Let us be Grateful: The Compassionate Christ

Today I spent some time reading at a coffee shop before Annual Conference began. I knew that it was going to be a long day, but I am less than 2 months from the first session of the Academy for Spiritual Formation. I want to make some progress even on days like today.

I was reading through “God’s Unconditional Love: Healing Our Shame.” Here’s what authors Wilkie Au and Noreen Cannon Au wrote that caught my attention today. This passage speaks of the work of Ignatius of Loyola: (pg. 91)

“Ignatius invites us to imagine the three persons of the Trinity hovering over the earth, witnessing the sufferings of humanity—people of diverse races and cultures, of various sizes and life situations, all struggling and seemingly lost.
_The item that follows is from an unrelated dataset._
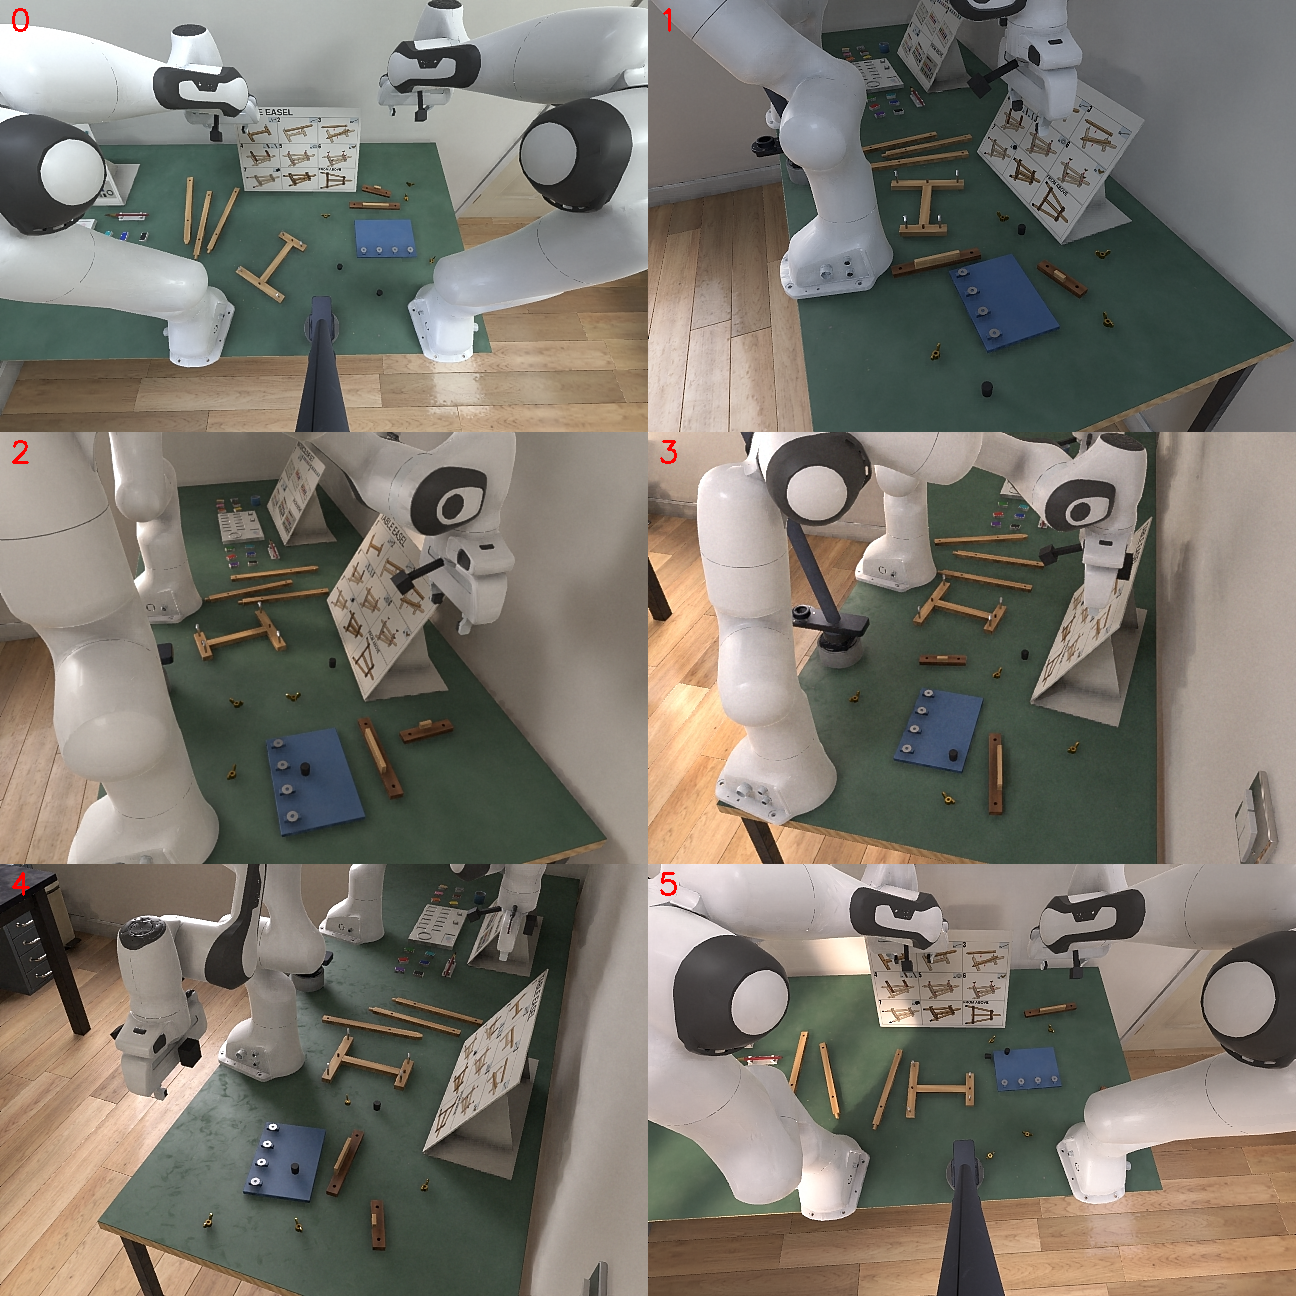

The sight of human suffering moves the three persons of the Trinity with compassion, and they decide that one of them should become human so that this divine compassion could be perceived and felt by humans. So they decide the second person, the eternal Word, should become human; thus ‘the Word became flesh and lived among us’ (John 1:14)—or, in the poetic language of the Prologue of John’s Gospel, the Word ‘Pitched his tent among us’ (eskenosen)”

I agree with the authors that this approach to the incarnation story is powerfully conceived. I also believe that this passage does an excellent job at pointing towards one of the most powerful truths about the incarnation of Jesus. Jesus is the incarnation of compassion in a way that is both thoroughly and deeply powerful.

I am grateful for the idea that the incarnation of Jesus Christ was an act of compassion. Here are three places that I saw the incarnational Jesus share compassion through the hands and feet of God’s people:

  1. I saw a colleague and friend bravely call on the Bishop to use more inclusive language when he asked the people to stand for a vote. There were people who could not stand and her compassion and courage in the situation raised the issue which culminated in change.
  2. I saw my wife drive up with the girls all the way from Binghamton for the express purpose of supporting our friend Kristin and honoring her husband Michael during the Memorial Service. She connected her feet with her compassion. It was beautiful.
  3. A colleague and friend saw me deep in grief as I sat down in opening worship with neither my best friend nor my family and came over to give me a hug when I really needed it. Compassion incarnate.